Introduction

This article is part of a growing series on Rescript, a language I am very excited about. I am by no means a master of the language, but I hope these articles are somewhat helpful. I fear I may accidentally be writing my next book here!

This article focuses on managing state in Rescript, specifically redux-style reducers. There is a lot less boilerplate with reducers in Rescript than in JS because Rescript is immutable and functional by default.

If you are doing a complex app, have a look at Reductive. I haven’t tried it, but in my experience, many, if not most, apps don’t actually need global state. We will use React hooks for our state instead.

Realistically, you’d probably put this in local storage or in the cloud, but that wouldn’t teach us anything about Rescript. I have a longer full-scale web app tutorial in mind that may cover such details in future.

Patreon

This series takes a lot of time to write and maintain. I’ve started it while I have some free time between jobs, but I’ll probably need some extra motivation to keep working on it once I’m busy with work again.

I’m not one for begging for money on the Internet, but if you’re interested in providing some of that motivation, I’ve set up a Patreon account. I thank you for your support.

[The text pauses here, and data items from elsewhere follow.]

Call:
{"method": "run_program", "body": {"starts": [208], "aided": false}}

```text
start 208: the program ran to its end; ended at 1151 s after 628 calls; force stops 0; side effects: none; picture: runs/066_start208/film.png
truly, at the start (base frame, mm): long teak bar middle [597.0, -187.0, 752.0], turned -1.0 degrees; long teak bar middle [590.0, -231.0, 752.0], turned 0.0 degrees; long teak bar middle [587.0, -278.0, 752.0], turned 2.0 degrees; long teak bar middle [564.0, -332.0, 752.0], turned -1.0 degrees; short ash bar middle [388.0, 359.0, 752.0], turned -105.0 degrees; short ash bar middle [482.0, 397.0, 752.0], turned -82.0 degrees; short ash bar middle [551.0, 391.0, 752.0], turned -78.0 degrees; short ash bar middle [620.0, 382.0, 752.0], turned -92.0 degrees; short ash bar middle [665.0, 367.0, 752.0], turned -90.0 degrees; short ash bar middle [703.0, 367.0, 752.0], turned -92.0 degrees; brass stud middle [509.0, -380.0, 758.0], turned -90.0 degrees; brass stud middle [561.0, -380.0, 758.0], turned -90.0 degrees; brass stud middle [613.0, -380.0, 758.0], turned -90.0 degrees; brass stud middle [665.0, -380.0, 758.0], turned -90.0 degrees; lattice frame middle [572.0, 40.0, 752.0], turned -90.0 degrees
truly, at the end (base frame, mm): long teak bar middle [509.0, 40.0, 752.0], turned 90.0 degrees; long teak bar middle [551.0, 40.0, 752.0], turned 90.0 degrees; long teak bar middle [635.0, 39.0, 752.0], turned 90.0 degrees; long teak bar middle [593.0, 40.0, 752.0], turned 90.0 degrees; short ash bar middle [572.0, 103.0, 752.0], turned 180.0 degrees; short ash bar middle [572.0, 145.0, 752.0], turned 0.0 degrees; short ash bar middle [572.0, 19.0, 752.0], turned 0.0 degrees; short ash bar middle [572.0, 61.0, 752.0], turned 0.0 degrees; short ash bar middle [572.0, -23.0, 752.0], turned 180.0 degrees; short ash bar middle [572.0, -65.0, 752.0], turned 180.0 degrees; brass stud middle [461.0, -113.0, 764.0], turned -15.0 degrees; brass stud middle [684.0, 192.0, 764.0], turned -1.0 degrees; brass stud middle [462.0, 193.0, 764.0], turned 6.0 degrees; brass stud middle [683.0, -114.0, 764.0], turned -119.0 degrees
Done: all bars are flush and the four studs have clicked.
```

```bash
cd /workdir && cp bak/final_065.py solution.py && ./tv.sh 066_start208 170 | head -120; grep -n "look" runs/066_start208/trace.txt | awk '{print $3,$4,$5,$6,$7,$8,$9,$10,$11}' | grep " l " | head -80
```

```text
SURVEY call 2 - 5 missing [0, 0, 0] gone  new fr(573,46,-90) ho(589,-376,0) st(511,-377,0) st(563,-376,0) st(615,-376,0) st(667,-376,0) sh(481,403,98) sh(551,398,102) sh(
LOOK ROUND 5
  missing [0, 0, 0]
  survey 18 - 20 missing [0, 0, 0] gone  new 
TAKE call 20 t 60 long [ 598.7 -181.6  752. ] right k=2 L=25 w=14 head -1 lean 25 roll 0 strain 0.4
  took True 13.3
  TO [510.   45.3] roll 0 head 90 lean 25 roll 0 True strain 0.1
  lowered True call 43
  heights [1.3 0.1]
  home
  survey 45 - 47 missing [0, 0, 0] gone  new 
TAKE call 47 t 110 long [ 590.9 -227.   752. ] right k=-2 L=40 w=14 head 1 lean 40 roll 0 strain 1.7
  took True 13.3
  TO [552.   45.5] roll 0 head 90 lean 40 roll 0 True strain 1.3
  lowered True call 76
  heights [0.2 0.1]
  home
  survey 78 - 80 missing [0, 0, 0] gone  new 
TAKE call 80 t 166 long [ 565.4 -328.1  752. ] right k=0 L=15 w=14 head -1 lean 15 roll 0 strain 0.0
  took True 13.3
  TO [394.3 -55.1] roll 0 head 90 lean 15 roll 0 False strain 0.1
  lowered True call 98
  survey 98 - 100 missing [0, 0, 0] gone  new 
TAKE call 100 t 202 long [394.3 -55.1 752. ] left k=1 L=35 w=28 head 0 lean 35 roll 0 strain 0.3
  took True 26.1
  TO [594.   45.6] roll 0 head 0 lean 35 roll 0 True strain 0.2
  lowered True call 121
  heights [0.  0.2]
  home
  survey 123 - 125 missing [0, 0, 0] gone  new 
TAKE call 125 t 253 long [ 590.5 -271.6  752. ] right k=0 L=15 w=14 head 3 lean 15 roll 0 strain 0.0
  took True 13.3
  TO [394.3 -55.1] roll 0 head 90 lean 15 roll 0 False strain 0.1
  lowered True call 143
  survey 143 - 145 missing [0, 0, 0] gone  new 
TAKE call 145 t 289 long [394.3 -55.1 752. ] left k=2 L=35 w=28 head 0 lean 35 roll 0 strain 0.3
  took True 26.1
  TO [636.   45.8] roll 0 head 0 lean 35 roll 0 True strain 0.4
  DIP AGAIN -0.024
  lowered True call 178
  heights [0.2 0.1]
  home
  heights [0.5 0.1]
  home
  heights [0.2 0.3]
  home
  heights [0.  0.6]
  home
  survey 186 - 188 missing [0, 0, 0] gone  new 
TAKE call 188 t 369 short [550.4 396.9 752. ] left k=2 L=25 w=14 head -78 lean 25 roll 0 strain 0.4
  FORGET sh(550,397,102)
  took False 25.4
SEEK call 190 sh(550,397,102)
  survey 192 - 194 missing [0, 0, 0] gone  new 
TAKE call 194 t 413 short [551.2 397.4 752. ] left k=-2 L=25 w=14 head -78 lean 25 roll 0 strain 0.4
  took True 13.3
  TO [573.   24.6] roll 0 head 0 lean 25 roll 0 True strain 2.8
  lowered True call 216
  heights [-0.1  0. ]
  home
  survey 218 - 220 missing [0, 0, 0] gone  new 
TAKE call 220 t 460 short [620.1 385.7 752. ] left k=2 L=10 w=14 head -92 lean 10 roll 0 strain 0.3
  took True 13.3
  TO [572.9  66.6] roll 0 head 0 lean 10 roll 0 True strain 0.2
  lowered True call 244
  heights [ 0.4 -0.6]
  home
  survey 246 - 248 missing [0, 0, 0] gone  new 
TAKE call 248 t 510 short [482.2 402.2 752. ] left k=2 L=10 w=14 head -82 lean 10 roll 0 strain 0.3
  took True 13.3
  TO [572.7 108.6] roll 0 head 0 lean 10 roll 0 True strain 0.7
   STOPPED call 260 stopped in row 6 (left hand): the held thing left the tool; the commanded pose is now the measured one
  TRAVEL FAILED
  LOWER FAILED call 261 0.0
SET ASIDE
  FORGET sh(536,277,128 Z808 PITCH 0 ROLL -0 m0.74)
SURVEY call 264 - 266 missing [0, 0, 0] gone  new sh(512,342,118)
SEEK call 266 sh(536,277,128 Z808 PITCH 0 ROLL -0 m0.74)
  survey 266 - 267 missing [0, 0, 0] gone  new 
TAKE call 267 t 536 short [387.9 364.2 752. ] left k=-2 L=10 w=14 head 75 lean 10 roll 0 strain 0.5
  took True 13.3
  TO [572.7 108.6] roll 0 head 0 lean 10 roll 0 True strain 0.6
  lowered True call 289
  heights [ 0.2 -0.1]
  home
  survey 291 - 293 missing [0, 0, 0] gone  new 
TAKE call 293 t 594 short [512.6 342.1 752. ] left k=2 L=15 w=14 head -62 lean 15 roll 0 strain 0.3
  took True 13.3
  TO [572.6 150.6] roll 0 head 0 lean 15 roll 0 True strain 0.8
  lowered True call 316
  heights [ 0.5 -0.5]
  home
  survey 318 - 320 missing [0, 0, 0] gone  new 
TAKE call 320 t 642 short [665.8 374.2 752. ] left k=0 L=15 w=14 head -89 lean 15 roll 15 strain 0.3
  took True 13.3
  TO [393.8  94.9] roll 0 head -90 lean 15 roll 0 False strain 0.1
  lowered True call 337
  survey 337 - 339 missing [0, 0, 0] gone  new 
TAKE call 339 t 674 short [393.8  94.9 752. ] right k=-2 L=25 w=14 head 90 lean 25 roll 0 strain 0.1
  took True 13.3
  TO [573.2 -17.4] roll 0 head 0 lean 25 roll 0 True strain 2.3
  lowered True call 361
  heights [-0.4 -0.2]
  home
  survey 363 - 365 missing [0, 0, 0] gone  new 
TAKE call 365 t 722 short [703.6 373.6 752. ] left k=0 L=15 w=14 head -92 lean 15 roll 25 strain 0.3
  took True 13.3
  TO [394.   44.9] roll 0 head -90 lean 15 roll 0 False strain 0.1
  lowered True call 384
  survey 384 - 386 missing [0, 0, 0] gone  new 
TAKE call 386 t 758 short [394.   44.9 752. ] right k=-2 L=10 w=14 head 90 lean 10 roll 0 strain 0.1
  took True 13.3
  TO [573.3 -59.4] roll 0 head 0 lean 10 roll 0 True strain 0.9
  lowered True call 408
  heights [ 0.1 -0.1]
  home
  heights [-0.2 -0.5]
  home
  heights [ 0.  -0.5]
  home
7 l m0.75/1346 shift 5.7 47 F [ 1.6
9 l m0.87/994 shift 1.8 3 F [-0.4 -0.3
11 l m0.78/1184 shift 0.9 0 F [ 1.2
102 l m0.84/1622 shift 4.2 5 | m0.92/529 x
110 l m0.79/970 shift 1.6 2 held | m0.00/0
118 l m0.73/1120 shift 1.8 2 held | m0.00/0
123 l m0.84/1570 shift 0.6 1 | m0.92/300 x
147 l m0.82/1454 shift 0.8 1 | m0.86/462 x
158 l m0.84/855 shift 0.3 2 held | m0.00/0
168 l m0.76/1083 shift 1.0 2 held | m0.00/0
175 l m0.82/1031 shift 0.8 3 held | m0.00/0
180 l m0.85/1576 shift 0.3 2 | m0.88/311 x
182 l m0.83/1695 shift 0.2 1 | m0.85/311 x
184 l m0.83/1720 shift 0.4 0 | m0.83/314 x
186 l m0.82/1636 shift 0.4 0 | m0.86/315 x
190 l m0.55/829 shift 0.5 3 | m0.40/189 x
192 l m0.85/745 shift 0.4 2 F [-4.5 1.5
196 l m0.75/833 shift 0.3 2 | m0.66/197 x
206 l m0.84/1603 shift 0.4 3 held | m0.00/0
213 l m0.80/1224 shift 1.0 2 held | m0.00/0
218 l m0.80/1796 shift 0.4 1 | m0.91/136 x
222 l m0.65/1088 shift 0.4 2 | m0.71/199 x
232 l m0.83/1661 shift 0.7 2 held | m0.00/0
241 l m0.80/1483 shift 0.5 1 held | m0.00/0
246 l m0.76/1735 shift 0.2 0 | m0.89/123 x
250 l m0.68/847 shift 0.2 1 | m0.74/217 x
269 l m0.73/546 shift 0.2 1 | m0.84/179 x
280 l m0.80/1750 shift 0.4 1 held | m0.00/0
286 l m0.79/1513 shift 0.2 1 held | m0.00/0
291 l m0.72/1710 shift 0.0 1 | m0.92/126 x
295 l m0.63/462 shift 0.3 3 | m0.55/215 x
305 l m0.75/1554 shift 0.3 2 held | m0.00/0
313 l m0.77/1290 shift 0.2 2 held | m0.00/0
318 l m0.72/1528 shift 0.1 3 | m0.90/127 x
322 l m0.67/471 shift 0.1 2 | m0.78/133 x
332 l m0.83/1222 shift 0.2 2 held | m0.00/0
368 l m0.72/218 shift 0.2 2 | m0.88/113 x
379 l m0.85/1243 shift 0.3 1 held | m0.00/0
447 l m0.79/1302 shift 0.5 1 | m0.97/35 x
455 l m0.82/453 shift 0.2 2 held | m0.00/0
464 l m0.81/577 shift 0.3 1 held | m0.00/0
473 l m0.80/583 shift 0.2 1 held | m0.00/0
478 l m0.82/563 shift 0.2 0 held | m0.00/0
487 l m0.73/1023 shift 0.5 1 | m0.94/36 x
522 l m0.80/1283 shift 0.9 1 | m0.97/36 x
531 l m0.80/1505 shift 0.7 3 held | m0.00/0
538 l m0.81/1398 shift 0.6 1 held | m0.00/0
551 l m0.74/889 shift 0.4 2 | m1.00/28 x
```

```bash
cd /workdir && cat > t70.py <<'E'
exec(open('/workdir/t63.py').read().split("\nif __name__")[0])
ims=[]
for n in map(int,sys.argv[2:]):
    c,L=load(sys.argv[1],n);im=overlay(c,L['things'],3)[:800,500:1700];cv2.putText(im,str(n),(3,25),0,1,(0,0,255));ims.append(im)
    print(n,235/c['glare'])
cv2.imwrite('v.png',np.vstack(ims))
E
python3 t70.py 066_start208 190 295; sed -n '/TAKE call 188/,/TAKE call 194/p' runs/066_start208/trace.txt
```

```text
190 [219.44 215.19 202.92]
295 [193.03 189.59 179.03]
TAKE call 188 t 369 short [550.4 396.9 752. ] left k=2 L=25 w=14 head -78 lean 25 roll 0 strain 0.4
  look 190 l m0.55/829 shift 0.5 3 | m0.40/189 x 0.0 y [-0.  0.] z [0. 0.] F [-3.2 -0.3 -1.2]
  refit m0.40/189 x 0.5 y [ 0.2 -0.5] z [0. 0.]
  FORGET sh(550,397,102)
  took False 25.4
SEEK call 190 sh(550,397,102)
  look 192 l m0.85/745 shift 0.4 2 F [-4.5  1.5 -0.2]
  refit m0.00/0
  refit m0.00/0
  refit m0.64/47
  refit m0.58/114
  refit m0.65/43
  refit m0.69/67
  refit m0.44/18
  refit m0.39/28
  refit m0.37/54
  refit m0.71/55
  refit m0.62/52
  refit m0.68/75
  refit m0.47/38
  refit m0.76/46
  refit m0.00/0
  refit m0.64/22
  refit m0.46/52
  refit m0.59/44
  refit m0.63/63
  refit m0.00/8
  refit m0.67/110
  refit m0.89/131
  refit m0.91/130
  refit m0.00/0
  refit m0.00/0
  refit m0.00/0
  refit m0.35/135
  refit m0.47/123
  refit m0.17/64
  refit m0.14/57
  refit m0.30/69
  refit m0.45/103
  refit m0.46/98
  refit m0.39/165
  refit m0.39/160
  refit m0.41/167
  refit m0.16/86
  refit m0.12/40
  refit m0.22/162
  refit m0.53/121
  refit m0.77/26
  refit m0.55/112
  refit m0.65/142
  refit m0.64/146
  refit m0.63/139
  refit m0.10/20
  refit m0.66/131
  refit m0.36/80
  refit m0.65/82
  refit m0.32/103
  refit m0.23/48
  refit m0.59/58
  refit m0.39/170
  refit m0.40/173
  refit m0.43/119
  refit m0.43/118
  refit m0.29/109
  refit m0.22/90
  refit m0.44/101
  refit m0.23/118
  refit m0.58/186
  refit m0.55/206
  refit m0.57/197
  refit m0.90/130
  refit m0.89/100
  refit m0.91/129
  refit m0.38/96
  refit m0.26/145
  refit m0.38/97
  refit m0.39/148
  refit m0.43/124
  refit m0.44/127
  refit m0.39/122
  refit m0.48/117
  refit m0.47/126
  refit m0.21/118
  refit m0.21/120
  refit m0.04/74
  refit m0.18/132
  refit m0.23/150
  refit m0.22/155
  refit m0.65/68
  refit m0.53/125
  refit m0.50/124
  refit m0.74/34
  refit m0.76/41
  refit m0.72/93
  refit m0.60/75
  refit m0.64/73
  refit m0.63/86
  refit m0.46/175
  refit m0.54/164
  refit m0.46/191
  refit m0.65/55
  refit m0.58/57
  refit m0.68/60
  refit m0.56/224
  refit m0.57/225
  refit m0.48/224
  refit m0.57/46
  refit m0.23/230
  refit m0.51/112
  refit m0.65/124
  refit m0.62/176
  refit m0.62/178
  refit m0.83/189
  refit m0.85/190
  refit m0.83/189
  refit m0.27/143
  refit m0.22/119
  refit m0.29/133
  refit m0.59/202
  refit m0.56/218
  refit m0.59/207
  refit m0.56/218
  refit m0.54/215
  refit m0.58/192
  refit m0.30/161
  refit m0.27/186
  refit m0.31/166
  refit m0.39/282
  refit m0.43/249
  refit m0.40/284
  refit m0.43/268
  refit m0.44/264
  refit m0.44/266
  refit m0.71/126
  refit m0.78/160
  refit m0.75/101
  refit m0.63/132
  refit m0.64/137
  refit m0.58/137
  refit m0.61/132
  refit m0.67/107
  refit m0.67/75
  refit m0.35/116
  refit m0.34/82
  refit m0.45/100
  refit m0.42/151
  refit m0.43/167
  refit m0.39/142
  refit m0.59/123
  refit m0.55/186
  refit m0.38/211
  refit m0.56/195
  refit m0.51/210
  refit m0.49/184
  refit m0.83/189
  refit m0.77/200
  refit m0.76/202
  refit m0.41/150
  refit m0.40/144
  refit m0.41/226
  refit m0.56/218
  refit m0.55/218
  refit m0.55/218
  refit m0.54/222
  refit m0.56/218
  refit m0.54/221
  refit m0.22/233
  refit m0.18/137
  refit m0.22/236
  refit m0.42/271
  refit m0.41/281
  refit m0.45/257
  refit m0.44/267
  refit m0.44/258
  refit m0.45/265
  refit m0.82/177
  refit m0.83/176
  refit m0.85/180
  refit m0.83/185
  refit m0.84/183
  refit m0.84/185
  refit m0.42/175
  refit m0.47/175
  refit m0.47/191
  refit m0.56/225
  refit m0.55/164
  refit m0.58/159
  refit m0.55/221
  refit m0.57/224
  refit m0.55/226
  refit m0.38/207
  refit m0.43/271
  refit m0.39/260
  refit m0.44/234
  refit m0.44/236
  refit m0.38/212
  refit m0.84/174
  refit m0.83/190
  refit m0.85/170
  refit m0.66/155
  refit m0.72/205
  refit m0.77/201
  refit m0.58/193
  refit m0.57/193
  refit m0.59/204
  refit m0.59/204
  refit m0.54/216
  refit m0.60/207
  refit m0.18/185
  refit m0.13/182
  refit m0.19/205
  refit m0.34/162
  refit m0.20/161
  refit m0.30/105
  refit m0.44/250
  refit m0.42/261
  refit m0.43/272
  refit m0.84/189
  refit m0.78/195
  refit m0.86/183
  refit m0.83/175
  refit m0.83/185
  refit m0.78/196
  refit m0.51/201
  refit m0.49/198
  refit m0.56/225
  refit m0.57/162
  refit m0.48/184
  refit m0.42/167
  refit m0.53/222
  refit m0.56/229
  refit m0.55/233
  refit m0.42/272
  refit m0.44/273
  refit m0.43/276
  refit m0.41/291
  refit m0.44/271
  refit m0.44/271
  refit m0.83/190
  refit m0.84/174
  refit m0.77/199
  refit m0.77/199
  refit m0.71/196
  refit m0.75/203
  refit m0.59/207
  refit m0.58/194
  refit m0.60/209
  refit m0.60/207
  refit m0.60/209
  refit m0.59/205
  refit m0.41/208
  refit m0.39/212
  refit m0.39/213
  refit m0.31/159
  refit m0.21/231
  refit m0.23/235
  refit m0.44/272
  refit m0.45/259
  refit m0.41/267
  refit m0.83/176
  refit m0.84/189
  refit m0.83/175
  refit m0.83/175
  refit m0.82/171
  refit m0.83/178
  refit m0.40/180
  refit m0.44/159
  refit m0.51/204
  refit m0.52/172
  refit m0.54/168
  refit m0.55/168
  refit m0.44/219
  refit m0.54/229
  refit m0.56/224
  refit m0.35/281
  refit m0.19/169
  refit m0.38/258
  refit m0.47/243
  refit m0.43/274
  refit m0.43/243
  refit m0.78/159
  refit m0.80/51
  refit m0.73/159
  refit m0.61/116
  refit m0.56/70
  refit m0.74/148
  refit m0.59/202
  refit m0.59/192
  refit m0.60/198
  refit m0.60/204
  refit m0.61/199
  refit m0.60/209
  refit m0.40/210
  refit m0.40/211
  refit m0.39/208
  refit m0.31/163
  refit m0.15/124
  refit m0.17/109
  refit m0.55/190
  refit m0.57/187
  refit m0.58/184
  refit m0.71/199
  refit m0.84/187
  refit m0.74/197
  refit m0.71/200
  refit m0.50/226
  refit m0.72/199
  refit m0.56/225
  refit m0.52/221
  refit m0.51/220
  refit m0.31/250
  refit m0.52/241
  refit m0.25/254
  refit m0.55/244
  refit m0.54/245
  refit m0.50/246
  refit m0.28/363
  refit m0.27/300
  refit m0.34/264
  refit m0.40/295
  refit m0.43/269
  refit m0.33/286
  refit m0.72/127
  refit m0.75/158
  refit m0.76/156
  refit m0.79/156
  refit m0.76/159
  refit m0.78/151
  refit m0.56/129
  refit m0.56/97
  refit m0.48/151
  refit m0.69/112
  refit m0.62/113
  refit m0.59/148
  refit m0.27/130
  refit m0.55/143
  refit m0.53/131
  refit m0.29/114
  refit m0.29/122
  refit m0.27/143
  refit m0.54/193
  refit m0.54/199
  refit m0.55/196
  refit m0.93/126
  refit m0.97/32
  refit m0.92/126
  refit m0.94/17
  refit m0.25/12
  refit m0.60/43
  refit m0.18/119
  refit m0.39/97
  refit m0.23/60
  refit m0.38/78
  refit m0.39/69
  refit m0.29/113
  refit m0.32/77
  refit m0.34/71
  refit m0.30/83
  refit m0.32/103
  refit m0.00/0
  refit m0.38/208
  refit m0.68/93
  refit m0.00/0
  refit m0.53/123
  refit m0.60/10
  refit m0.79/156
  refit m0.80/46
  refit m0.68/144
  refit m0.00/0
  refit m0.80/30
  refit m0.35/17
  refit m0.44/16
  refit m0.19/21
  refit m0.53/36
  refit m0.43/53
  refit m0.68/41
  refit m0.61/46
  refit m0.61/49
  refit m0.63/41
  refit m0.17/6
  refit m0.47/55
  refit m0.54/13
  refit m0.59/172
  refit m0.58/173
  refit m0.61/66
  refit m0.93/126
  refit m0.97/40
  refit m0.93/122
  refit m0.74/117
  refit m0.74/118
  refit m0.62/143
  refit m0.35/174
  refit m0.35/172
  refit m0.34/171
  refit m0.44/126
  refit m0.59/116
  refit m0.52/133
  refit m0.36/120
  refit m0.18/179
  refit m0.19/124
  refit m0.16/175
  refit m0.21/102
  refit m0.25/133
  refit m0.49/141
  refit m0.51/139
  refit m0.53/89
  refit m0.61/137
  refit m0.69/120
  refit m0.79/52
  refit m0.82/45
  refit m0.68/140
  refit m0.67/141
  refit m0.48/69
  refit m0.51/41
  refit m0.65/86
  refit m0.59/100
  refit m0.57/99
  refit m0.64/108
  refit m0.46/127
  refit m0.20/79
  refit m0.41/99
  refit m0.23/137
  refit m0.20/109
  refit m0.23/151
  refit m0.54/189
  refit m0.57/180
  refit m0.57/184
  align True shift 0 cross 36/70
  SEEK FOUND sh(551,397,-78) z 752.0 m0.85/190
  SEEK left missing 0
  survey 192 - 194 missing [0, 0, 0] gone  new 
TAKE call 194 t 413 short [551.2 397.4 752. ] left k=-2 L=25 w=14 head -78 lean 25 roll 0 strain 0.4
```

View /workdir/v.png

As a bonus for patrons, articles will be published there at least two weeks before they make it to my public blog.

With over a dozen articles and counting, I’ve created a table of contents listing all the articles in this series in reading order.

Designing our state

We’ll continue with the Recipes example we’ve seen in previous articles.

The in-memory state for our app is fairly simple: A recipe has:

  • a title
  • ingredients list
  • instructions
  • tags

We’ll need a map-like object mapping titles to recipes, and a second map-like object mapping tags to a list of titles (like an index).

Note: I realized after the fact that I should also have given recipes integer ids I’ll address this in a later article about using rescript with express.

We’ll manage all this state from a single useReducer.

Let’s begin

This article extends the code written in the previous one. If you haven’t been following along you can clone this repo and git checkout the routing-nav branch. That’s the state of the project as of the end of the previous article. The commits for this article are collected in the actions-reducers branch. You may want to open them to follow along with how the generated javascript files compare to the input rescript sources.

Create a new file named Store.res. Rescript modules are named after the capitalized name of their file so, for consistency, it’s best to name the file starting with a capital letter. Even if the file was named store.res you would still access it as Store from other modules.

Add a type for an individual recipe:

 type recipe = {
   title: string,
   ingredients: string,
   instructions: string,
   tags: array<string>,
 }

This should be fairly familiar if you’re used to typescript or flow. There is one notable difference from javascript: In Rescript, arrays can hold only one type. So, the array<string> syntax says this particular array holds strings. You can’t put a number or anything else into it. Just strings.

A more typesafe array

Oddly, the Rescript standard library array is not fully type-safe. It can throw an exception if you access an invalid element. This is the same as Javascript code, but exceptions are a runtime error that in a lot of cases can be caught at compile time instead.

For extra safety, let’s use the elt](https://rescript-lang.org/docs/manual/latest/api/belt) standard library. “Belt” because rescript used to be called bucklescript and Belts have buckles.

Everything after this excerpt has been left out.